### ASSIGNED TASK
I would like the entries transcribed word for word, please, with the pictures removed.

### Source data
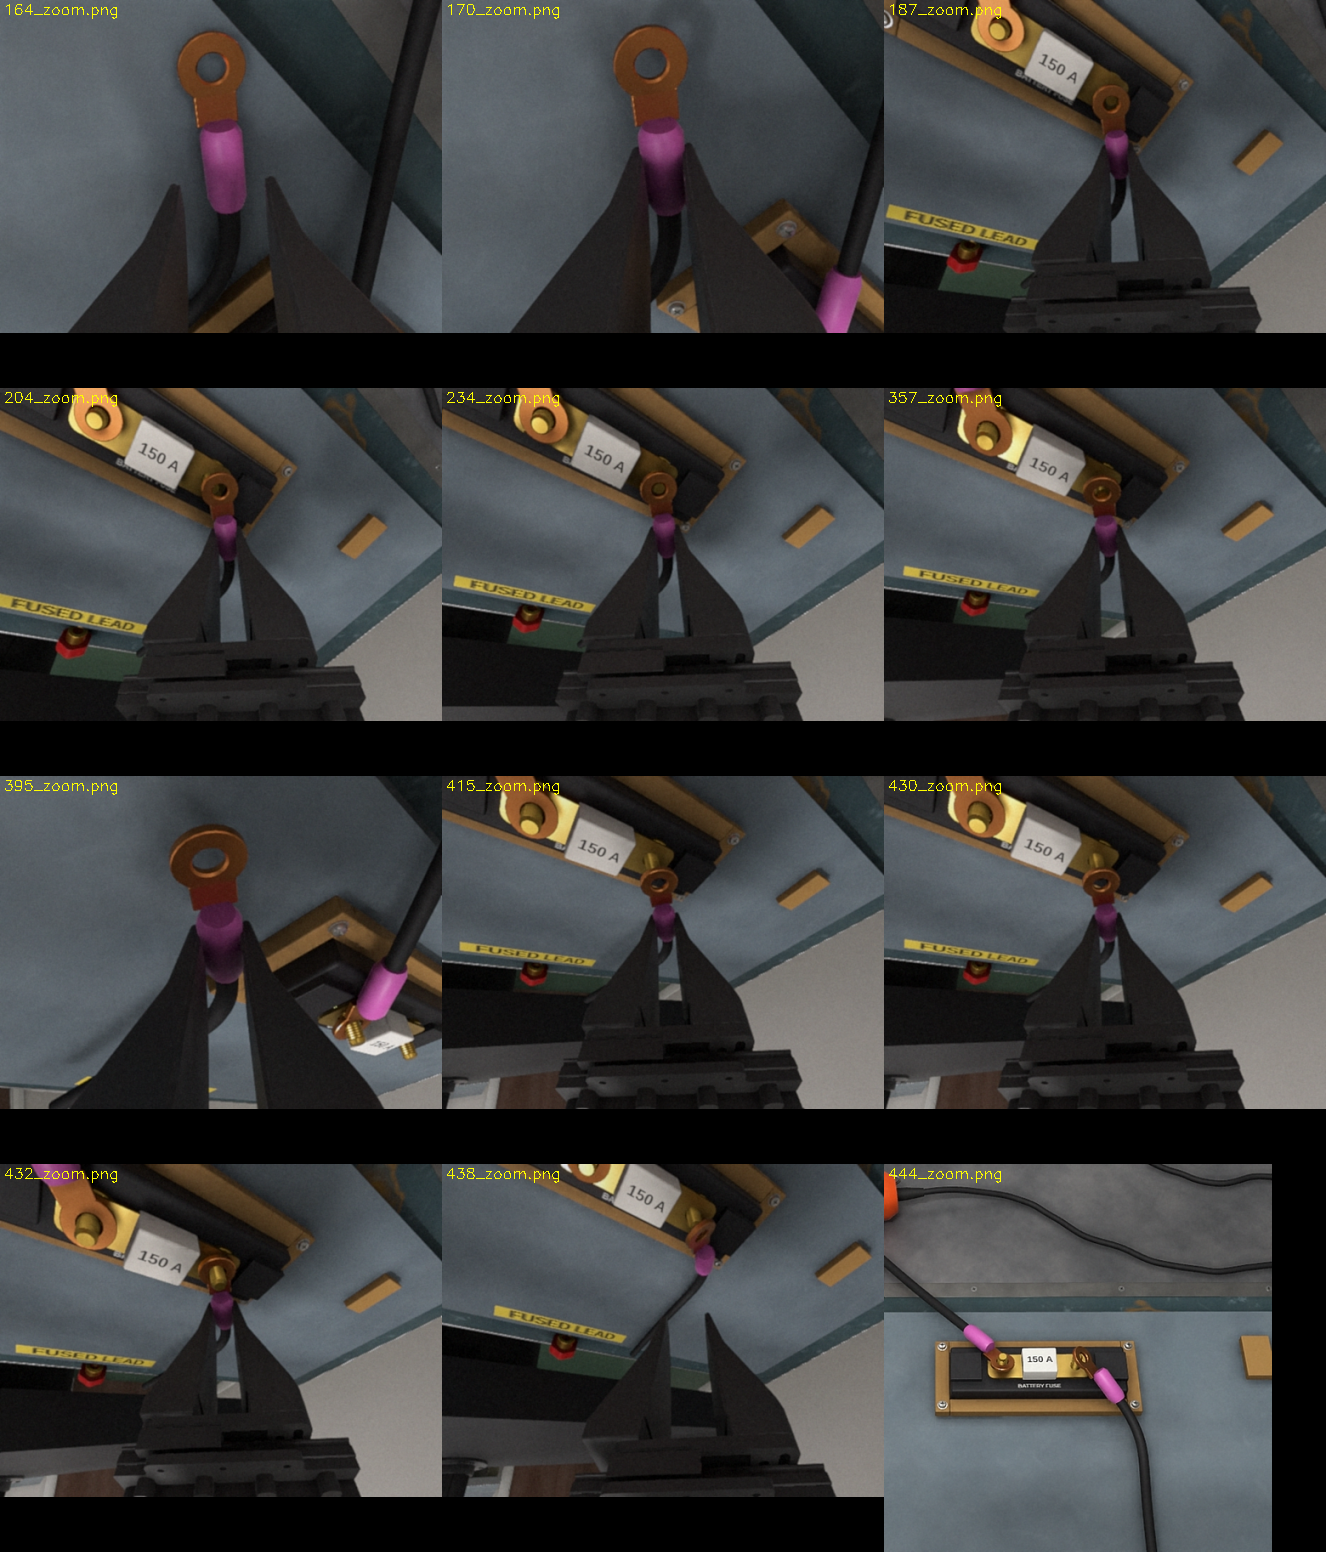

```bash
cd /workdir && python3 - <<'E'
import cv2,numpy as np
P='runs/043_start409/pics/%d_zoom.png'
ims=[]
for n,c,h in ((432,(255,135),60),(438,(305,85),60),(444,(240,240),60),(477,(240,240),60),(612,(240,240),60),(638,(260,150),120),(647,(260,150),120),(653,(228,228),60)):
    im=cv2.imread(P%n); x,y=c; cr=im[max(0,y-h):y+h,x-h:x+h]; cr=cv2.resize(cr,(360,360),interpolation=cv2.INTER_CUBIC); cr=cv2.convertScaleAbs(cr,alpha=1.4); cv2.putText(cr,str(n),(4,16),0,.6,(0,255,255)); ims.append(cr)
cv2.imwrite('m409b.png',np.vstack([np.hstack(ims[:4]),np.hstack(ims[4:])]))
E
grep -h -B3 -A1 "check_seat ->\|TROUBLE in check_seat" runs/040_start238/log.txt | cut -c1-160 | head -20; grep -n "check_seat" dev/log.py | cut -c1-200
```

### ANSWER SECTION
```bash
cd /workdir && python3 - <<'E'
import cv2,numpy as np
P='runs/043_start409/pics/%d_zoom.png'
ims=[]
for n,c,h in ((432,(255,135),60),(438,(305,85),60),(444,(240,240),60),(477,(240,240),60),(612,(240,240),60),(638,(260,150),120),(647,(260,150),120),(653,(228,228),60)):
    im=cv2.imread(P%n); x,y=c; cr=im[max(0,y-h):y+h,x-h:x+h]; cr=cv2.resize(cr,(360,360),interpolation=cv2.INTER_CUBIC); cr=cv2.convertScaleAbs(cr,alpha=1.4); cv2.putText(cr,str(n),(4,16),0,.6,(0,255,255)); ims.append(cr)
cv2.imwrite('m409b.png',np.vstack([np.hstack(ims[:4]),np.hstack(ims[4:])]))
E
grep -h -B3 -A1 "check_seat ->\|TROUBLE in check_seat" runs/040_start238/log.txt | cut -c1-160 | head -20; grep -n "check_seat" dev/log.py | cut -c1-200
```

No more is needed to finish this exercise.